Budget Cuts or Side Gigs
Go through all of your expenses that aren't necessary and see where you can make cuts. Common expense cutbacks include streaming services, meal delivery and gym memberships. You can also look for side jobs to help you earn more money.
0% APR Credit Cards
Some credit cards have introductory offers of a 0% APR on purchases or balance transfers. Some of the best offers last up to 24 months. With these cards, you can save more on interest than a personal loan if you can qualify and pay the balance off before the introductory APR period ends.
After that, the outstanding balance accrues the go-to variable APR, which is often higher than the APR on personal loans.
Debt Relief Services
"If you are in a situation where you're having a hard time with minimum payments on current debt, you likely won't find much help by taking out a personal loan and adding even more debt," Enright said. "You may need to evaluate other alternatives, such as debt settlement, which involves negotiating with creditors to lower principal balances due on debt."
You could also tap a non-profit credit counseling agency to set up a debt management plan.
FAQs
Can you use a personal loan for anything?
You can use a personal loan for most purchases, as long as they're legal. Many lenders impose use-case restrictions. For instance, you often can't use a personal loan for college tuition, student loan debt, down payments or gambling.
Is it OK to use a personal loan to pay bills?

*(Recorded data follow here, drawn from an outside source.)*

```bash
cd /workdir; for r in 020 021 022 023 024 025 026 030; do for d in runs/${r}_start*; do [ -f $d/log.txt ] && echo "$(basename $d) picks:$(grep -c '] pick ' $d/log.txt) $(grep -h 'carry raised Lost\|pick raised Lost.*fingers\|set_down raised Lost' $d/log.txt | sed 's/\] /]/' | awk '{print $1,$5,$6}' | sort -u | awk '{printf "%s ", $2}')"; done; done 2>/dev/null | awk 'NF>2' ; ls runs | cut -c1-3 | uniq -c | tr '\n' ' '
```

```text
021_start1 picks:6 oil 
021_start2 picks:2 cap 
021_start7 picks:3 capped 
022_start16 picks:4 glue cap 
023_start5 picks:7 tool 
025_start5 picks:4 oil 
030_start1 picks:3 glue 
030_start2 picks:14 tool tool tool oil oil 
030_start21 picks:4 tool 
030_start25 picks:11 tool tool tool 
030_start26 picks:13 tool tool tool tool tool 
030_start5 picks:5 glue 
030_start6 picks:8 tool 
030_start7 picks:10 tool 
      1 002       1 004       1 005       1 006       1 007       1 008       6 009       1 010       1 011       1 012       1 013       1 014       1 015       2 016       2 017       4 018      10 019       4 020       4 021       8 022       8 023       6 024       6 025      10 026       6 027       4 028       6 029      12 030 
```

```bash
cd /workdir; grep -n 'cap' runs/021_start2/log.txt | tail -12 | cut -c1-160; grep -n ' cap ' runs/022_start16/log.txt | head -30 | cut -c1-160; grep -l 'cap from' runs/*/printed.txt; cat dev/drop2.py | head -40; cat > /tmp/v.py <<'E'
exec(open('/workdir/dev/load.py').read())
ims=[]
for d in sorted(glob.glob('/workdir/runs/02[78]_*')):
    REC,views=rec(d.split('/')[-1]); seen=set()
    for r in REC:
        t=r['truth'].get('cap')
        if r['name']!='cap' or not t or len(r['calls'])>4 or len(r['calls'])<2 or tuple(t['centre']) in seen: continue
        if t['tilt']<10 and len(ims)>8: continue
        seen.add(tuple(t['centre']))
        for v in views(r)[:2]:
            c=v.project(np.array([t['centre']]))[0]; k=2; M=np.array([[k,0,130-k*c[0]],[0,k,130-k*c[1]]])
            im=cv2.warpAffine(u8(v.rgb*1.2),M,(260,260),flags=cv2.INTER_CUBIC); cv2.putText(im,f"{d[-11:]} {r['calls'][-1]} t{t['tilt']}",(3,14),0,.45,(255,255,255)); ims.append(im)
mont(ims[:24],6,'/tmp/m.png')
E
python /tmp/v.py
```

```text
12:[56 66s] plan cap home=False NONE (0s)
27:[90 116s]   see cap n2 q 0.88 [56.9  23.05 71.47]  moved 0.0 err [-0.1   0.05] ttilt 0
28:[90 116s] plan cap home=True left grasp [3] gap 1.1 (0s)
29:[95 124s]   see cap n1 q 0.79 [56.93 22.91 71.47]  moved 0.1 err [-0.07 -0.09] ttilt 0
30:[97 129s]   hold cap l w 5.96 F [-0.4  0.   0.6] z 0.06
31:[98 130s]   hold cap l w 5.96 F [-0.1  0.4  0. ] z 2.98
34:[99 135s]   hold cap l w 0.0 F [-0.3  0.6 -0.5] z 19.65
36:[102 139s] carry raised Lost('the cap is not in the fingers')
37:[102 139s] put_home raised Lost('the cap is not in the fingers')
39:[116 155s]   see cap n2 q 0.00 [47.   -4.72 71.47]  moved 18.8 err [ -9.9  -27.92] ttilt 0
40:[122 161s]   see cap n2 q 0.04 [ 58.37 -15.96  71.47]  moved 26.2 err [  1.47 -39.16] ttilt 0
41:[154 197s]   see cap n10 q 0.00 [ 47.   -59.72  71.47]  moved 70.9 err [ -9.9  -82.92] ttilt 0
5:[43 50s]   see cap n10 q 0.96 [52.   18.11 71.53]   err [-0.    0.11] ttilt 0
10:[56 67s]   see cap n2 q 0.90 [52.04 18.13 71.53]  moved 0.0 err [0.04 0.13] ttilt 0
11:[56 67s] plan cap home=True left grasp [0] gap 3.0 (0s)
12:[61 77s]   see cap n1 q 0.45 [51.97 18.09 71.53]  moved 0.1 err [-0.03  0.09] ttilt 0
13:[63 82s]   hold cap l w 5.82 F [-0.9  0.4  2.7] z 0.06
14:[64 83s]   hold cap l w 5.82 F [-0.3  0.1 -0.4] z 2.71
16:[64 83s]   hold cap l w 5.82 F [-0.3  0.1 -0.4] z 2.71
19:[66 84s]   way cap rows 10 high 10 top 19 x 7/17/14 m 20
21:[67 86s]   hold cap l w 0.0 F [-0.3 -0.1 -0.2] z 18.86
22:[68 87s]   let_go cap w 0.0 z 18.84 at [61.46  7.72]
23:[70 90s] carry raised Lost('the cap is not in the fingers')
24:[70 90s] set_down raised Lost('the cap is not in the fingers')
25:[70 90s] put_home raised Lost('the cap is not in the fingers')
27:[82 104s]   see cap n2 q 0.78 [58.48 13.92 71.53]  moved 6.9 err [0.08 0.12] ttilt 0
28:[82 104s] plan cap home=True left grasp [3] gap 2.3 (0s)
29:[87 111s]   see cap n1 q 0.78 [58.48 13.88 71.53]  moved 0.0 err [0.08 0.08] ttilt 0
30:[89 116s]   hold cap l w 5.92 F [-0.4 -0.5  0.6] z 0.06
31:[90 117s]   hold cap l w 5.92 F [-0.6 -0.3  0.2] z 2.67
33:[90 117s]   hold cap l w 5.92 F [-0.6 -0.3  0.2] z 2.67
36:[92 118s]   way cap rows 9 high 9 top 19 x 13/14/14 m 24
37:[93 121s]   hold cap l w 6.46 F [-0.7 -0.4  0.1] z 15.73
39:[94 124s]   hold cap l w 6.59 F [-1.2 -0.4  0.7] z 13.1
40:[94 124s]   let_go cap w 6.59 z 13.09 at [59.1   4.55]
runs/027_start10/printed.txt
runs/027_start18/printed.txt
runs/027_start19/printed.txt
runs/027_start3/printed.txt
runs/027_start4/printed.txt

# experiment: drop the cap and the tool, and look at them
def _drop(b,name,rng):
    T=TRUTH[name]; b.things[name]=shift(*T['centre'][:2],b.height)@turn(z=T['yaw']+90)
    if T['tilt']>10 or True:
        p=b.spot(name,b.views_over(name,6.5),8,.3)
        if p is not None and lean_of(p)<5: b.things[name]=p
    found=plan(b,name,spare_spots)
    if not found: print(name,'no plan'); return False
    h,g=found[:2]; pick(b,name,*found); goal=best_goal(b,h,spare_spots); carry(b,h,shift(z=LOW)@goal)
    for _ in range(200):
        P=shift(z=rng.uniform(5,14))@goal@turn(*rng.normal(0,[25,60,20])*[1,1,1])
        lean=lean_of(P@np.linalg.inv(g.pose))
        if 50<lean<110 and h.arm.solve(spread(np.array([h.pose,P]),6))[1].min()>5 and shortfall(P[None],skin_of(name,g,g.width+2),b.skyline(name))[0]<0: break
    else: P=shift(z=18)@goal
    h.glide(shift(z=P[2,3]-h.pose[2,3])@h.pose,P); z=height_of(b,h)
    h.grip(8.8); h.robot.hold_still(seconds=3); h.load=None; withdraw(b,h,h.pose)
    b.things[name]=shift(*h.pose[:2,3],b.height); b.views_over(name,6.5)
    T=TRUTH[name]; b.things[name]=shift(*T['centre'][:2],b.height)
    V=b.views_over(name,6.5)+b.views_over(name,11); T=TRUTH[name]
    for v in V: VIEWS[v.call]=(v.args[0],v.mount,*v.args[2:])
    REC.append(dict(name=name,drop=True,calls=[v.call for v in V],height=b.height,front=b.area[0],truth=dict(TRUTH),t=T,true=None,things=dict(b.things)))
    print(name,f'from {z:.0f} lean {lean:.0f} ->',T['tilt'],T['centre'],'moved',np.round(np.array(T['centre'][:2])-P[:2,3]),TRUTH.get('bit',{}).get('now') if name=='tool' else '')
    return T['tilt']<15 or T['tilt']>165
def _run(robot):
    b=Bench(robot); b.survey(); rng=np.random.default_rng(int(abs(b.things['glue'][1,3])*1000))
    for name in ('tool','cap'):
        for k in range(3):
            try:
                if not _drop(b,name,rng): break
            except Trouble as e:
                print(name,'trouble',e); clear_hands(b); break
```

You can use a personal loan to catch up on bills. However, it's generally not recommended if you have a steady income or can qualify for more affordable financing options, like a 0% APR credit card or service provider repayment plan. Carefully consider all alternatives, including credit counseling, if you find yourself unable to pay for basic bills and living expenses.
What's the worst thing to use a loan for?
You should avoid using a personal loan for any purchase expressly forbidden in your loan agreement as that can result in steep penalties and, in extreme cases, legal charges. You should also avoid using a personal loan to pay off other debts unless you have a well-thought-out repayment plan in place.
Will lenders ask what I'm using the loan for?
Most lenders will require you to specify a personal loan's purpose on your loan application. What you can — or cannot — use the personal loan for is generally included in your loan agreement.
Can I get in trouble for using a loan the wrong way?
Yes, you can run into trouble if you misuse a loan. Violating a loan agreement may trigger fees and acceleration clauses, which may require immediate repayment of any outstanding funds.